The truth is that an architecture school simply cannot adequately emulate the things a young architect learns on the job.
Working as an intern for a firm enables you to work with experienced architects and get a sense of the logistics of the job.
The knowledge you gain includes effective ways to address clients’ needs, produce creative but practical designs within real-world constraints, and some tried-and-true recommendations from a firm’s most accomplished architects on how to get ahead.
6. Exposes You to Different Firms
To get the knowledge of an insider, you must first get inside the profession. A firm is a “nation” in a globalized world, and at some point during your internship, you will have run-ins with others.
This is how firms strive – by understanding how competing firms operate so they can fortify their niche or try to overtake another firm through brute-strength. However, not all interactions are based on competition, and in many cases, these interactions can help everybody.
As an intern, you will get great exposure to the different firms, what type of architecture they do, how they operate, and the kinds of roles they hire. Through this inside knowledge, you might discover the firm in which you will best be able to strive.
7. A Supportive Pursuit
For intern architects, there is a general understanding that you are on a path for growth; thus, it is implied that you will need guidance along the way.
Working with established firms and reputable architects can build both your confidence and competence, as altruistic people do exist within the industry who want to see you succeed.
Internships provide a unique situation that you can’t get elsewhere; they give you opportunities to thrive and prove your creative abilities while simultaneously keeping you upright during the times you need guidance.
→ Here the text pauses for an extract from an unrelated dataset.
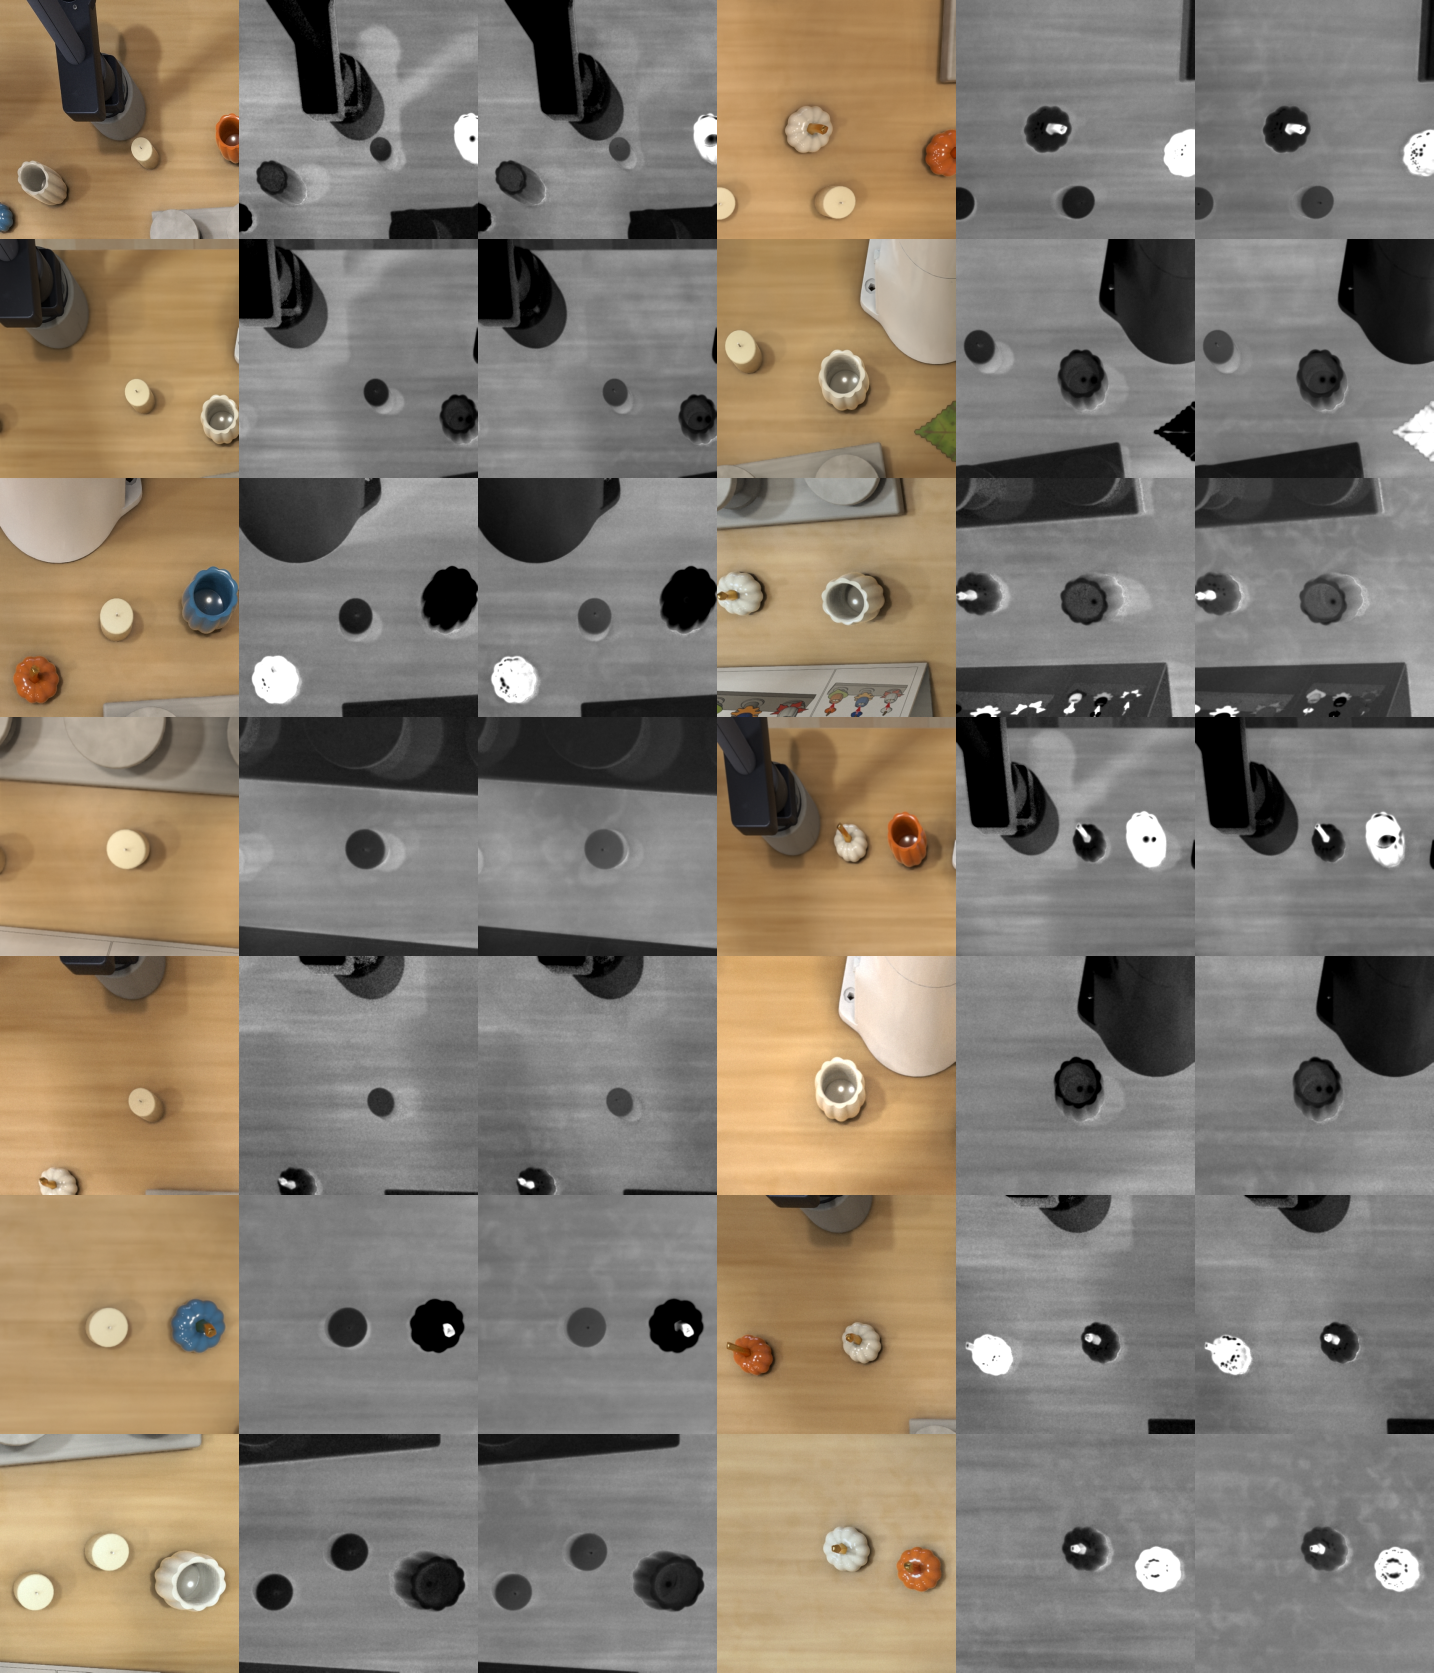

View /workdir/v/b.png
8. Lets You Discover Your Strengths
Architecture school might have given you a glimpse of your strengths and weaknesses, but an internship helps paint the full picture.
You will receive on-the-job training that goes beyond drafting and design into the realm of conflict management, compromise, and maintaining relationships with clientele. When you work as an intern, you get first-hand exposure to nearly all of the field’s components, which extend beyond what you learned in school.
When all is said and done, you will have a better understanding of what makes an exceptional architect. You will also prove these things to your employer through tangible ways you could better the firm.
Interning in an architecture firm presents many benefits. You need to make the most of it, not just to gain the license but also to discover yourself professionally and build your way to a fulfilling career.